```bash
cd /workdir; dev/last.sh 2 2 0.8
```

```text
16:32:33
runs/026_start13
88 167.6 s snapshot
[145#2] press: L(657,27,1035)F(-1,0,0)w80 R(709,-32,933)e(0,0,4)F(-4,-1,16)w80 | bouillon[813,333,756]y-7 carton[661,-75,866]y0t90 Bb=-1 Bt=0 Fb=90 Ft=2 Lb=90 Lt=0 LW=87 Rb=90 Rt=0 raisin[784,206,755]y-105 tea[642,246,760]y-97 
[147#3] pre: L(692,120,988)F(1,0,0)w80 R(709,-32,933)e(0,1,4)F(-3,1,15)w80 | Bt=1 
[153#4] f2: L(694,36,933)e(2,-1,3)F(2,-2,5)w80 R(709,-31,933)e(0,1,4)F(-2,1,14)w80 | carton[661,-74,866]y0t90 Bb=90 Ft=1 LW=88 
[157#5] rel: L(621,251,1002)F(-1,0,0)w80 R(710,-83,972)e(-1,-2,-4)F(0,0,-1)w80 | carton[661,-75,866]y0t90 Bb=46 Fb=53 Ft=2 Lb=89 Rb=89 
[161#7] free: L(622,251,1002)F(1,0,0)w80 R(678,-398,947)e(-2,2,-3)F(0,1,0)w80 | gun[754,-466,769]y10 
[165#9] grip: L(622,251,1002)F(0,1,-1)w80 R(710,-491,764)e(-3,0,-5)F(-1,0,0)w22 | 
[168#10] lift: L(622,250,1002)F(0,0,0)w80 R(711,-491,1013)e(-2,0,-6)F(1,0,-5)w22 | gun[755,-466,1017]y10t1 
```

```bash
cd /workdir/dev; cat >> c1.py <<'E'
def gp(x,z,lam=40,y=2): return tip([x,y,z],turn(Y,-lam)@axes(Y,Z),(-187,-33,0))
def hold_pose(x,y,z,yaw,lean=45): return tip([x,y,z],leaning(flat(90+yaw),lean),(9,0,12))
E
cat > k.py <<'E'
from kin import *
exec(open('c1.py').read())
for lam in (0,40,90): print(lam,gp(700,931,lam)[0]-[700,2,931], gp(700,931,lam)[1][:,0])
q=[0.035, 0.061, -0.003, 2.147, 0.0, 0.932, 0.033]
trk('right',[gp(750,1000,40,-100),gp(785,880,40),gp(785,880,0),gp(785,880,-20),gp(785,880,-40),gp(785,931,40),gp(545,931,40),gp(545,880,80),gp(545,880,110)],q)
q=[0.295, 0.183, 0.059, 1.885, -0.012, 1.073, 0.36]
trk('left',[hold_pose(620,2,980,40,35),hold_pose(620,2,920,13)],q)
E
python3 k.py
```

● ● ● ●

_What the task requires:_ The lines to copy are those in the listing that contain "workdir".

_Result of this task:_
cd /workdir; dev/last.sh 2 2 0.8
cd /workdir/dev; cat >> c1.py <<'E'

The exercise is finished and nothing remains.